Après une année « zéro », les transactions reprennent peu à peu, plus dans le locatif que dans la vente. « Le marché est plus sain, les projets sont de meilleure qualité et les banquiers se montrent plus prudents, plus sélectifs dans leur financement », précise Nicholas Turner, avocat associé chez Herbert Smith à Dubaï. Autre mérite de la crise, la mise en place d'une législation. « Auparavant, le marché était tenu par les propriétaires, imposant leurs lois et prix aux locataires », commente Olivier Ghattas. Les baux commerciaux ne dépassaient pas un an, les propriétaires imposaient des hausses arbitraires et exigeaient le paiement en une fois et d'avance. En moins d'un an, les loyers pouvaient bondir de 30 %. Depuis, l'autorité de régulation du secteur immobilier, la RERA, y a mis bon ordre, en instaurant de nouvelles lois qui protègent davantage le locataire : l'une, en particulier, réglemente les augmentations. « Cet organisme a permis de mettre en place à Dubaï des législations immobilières reconnues à l'international », explicite Olivier Ghattas. Il existe désormais des baux sur de plus longues périodes, sur 3, 5 et 7 ans, et l'on voit aussi apparaître des clauses de résiliation. Un autre effet positif est la baisse du coût de la vie, qui encourage les entreprises à rester ou à revenir. « Non seulement les prix de bureaux étaient déraisonnables, mais les gens n'arrivaient plus à se loger », relève Patrice Douce. Les Anglo-Saxons et les Russes, très présents avant la crise, ont cédé la place aux Asiatiques. Aujourd'hui, les premiers investisseurs sont indiens, supplantant les Anglais. Tous biens confondus, ils représentent 17,7 % des investissements, contre 13,3 % pour les Anglais, suivis de l'Arabie Saoudite (9 %), du Pakistan (9,1 %) et de l'Iran (6,7 %).
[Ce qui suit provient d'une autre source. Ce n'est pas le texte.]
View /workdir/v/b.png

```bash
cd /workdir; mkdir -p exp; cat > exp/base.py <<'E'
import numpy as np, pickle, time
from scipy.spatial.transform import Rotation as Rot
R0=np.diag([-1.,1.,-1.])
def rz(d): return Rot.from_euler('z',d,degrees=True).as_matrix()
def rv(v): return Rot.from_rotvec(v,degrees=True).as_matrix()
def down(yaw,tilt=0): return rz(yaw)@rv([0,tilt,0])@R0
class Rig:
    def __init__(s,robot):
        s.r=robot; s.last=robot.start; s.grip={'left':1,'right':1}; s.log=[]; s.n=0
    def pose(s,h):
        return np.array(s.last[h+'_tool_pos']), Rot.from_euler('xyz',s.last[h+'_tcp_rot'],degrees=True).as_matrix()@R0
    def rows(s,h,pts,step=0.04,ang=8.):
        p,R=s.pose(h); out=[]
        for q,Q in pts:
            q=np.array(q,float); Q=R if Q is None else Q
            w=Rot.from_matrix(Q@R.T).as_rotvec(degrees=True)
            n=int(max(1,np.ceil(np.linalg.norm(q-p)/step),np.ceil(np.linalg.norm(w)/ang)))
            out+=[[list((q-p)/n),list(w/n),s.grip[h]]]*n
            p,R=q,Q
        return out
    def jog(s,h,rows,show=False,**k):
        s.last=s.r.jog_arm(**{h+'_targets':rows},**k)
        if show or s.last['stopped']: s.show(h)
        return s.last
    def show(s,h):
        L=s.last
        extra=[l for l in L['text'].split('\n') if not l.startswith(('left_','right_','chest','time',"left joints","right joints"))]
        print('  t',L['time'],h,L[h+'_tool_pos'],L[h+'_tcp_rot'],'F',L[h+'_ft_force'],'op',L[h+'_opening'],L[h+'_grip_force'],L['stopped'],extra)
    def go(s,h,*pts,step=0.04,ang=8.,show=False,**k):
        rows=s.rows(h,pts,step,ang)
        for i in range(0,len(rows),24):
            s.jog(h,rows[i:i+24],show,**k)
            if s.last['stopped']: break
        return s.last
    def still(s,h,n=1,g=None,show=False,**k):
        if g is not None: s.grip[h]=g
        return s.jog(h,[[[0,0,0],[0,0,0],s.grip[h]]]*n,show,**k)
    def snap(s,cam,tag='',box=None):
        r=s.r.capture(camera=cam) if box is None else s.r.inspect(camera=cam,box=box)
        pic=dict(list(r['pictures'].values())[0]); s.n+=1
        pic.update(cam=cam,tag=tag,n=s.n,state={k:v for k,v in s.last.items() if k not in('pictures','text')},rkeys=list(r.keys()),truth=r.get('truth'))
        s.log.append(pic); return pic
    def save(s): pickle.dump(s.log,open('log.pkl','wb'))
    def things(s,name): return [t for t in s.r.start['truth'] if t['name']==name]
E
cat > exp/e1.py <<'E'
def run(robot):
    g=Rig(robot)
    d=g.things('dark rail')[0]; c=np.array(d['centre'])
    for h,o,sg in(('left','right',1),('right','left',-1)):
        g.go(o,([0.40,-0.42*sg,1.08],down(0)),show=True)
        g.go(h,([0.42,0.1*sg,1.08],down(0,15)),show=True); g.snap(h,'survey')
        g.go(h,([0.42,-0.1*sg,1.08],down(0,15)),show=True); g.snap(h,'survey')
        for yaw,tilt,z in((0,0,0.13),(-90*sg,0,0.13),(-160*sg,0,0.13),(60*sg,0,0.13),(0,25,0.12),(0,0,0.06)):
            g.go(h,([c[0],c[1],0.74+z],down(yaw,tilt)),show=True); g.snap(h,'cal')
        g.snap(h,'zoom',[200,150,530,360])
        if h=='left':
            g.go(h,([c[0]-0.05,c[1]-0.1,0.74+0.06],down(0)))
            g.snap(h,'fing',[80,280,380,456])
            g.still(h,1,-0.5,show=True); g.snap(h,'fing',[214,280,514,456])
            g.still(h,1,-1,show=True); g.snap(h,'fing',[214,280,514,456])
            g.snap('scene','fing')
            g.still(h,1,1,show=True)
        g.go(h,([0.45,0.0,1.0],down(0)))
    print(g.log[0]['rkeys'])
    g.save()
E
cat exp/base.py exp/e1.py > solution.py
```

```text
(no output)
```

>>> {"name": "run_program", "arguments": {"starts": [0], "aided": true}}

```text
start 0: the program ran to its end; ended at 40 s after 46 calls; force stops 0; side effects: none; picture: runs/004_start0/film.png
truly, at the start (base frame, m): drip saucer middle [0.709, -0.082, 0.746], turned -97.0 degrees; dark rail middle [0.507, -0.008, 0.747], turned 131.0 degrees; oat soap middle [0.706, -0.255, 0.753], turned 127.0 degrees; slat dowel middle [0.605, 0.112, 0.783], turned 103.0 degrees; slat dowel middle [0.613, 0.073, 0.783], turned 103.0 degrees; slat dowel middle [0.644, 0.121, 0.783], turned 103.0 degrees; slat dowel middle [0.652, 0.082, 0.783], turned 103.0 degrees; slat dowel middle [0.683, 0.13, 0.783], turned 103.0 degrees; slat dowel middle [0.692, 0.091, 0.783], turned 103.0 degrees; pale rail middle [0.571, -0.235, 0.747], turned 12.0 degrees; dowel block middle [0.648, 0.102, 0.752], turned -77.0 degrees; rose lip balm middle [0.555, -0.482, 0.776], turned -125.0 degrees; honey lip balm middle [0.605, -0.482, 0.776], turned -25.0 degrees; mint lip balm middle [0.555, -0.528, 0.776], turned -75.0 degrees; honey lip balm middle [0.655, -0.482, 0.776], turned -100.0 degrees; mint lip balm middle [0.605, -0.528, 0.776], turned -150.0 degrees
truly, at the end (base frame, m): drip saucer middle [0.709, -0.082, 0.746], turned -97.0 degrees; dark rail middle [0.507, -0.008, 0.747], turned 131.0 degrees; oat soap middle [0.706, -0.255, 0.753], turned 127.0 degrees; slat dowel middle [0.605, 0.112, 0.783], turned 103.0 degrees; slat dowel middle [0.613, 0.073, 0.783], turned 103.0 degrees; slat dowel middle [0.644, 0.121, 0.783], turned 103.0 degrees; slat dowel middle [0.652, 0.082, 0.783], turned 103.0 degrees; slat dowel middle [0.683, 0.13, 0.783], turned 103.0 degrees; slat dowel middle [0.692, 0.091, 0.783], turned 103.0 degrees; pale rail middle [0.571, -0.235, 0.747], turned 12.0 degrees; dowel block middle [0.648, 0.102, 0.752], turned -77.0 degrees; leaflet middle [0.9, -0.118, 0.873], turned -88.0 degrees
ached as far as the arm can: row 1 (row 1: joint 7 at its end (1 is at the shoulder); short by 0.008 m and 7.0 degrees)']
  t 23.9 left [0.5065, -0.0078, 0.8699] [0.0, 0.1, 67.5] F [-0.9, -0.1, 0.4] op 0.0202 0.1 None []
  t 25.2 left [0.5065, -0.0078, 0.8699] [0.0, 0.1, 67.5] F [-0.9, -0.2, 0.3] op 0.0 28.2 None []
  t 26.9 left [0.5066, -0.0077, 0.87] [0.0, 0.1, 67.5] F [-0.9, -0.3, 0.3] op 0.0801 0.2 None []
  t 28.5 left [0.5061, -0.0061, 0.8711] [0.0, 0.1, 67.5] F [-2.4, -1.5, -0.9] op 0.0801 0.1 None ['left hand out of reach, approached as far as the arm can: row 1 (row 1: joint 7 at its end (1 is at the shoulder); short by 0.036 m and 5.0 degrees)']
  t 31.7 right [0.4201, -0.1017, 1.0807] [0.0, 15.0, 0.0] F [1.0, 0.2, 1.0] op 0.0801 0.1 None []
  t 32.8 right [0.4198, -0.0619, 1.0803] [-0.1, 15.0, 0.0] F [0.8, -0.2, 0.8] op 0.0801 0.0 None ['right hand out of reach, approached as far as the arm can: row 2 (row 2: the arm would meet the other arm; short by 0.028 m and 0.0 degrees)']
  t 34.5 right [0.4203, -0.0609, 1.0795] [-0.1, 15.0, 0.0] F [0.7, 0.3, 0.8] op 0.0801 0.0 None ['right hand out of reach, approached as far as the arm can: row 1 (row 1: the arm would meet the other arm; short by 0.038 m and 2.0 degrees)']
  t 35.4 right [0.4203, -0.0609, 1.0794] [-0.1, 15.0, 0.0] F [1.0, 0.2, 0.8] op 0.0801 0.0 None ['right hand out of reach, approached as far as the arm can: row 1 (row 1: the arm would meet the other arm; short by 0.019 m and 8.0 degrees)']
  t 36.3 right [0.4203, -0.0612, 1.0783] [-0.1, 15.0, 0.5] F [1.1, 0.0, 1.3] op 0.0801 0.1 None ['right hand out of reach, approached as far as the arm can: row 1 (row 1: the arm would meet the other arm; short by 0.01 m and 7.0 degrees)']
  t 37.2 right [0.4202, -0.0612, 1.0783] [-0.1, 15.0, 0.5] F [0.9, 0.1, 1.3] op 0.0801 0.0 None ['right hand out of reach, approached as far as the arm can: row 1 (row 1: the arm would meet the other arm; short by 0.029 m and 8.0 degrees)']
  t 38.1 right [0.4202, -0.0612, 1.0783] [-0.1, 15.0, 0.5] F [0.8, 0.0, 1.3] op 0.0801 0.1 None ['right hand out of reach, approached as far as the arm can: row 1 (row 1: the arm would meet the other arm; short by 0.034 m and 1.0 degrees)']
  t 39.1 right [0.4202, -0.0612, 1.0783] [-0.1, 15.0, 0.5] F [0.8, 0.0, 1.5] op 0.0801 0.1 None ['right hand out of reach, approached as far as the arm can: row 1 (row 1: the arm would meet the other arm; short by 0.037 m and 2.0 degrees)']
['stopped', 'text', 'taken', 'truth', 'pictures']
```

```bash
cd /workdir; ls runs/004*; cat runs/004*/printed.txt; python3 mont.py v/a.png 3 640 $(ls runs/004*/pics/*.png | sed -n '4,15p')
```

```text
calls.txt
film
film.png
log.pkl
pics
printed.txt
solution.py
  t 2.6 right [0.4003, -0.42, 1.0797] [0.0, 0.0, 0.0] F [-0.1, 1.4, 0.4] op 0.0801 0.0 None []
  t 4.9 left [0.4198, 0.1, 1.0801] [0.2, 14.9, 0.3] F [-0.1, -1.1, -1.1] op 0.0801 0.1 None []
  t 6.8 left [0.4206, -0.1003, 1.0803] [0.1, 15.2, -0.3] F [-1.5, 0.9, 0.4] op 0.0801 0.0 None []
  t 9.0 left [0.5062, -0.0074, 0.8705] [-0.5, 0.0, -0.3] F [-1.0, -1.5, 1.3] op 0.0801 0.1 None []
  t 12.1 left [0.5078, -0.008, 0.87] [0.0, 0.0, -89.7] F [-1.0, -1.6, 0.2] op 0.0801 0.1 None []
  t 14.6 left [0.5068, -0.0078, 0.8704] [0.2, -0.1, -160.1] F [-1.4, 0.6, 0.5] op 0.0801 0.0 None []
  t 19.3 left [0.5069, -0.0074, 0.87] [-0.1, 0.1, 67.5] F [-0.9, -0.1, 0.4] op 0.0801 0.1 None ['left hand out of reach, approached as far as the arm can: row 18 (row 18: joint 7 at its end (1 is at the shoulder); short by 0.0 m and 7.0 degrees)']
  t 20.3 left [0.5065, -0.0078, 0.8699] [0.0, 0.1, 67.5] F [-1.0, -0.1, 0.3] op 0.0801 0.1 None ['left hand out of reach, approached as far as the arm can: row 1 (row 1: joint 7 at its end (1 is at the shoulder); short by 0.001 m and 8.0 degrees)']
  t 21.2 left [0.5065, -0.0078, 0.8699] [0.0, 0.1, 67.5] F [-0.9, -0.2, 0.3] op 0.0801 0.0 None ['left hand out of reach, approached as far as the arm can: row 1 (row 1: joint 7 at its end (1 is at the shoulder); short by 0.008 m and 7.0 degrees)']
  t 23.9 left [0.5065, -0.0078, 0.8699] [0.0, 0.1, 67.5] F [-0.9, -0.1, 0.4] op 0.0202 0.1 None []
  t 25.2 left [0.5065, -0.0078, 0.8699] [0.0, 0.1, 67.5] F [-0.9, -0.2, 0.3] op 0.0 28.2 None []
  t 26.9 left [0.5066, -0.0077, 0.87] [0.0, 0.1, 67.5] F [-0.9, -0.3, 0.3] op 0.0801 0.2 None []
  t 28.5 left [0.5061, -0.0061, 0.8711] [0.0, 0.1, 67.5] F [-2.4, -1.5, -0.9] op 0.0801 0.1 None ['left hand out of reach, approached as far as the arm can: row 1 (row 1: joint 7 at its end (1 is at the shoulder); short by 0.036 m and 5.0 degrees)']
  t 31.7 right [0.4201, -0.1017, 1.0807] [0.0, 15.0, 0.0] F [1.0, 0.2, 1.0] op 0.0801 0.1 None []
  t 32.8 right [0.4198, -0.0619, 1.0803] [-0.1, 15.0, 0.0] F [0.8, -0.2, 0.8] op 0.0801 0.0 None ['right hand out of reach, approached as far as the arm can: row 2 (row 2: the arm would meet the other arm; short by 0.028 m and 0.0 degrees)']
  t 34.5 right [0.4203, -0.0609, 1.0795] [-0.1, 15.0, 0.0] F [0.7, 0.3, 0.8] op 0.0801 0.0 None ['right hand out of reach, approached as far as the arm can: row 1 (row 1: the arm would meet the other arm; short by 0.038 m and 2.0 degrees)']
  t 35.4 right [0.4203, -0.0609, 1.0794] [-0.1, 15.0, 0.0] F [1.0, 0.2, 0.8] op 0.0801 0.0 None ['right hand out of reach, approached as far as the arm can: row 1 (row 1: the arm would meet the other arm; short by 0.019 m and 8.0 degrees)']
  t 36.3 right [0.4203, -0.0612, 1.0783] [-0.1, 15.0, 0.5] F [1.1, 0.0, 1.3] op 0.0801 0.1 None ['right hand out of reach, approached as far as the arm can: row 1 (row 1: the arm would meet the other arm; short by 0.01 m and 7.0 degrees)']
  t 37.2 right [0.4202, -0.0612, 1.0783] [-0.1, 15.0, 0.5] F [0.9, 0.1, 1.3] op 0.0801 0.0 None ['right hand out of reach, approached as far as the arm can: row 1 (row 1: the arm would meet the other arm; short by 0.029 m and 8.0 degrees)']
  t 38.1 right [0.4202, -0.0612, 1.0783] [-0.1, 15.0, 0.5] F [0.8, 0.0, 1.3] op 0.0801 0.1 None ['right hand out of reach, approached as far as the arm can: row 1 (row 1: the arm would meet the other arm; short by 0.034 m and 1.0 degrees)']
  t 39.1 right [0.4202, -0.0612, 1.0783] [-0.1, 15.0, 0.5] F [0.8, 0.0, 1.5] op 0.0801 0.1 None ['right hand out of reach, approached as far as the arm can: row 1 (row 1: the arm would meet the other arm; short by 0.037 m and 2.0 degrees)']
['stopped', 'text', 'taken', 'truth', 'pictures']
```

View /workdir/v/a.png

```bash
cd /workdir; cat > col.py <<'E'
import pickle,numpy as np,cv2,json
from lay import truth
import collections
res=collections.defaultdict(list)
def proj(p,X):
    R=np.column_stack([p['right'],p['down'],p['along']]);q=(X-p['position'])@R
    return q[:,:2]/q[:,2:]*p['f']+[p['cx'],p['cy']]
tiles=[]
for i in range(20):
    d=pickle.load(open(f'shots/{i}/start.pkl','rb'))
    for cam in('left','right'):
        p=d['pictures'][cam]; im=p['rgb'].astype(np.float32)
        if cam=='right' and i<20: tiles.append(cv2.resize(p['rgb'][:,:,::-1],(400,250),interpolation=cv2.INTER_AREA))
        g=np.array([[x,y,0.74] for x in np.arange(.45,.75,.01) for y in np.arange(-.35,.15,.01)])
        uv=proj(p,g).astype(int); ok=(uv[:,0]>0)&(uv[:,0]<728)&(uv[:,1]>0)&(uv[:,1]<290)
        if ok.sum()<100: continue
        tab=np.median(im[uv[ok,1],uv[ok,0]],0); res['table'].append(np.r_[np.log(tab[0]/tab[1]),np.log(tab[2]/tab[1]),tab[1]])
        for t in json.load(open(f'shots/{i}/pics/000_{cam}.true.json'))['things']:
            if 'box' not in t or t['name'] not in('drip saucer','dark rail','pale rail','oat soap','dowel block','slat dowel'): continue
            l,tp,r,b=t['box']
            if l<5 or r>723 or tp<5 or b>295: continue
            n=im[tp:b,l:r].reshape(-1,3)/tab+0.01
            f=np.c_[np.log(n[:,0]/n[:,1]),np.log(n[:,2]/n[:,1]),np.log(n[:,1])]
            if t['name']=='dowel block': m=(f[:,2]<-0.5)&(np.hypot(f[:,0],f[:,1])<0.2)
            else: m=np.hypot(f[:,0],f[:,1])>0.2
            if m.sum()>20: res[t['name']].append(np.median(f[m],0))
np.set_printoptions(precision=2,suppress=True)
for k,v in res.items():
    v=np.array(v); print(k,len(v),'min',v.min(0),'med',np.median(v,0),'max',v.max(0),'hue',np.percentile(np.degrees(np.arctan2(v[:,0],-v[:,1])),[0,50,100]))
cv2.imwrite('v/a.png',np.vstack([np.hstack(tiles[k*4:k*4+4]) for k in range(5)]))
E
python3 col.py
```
Surtout, même si les années folles sont bel et bien révolues, Dubaï n'a rien perdu de son attractivité : sa position géostratégique, située au carrefour d'un bassin de consommation de 1,5 milliard de personnes, de l'Inde à la Turquie, ses solides infrastructures routières, portuaires et aéroportuaires, sa fiscalité réduite, sa qualité de vie, ses activités touristiques... Les touristes sont toujours plus nombreux à visiter la « pépite » du Golfe : 10 millions cette année, contre 7 millions en 2009. Signe de ce dynamisme, la compagnie aérienne Emirates Airline, basée à Dubaï, a commandé en juin 32 A380, l'Airbus géant, portant le total de ses achats à 90 appareils. L'émirat offre aussi des conditions très intéressantes pour les entreprises : simplification administrative, très peu de taxes, pas d'impôt sur les sociétés. En fait, le petit émirat cherche à se recentrer sur son passé de port marchand. Plus que jamais, Dubaï se veut un hub commercial et financier.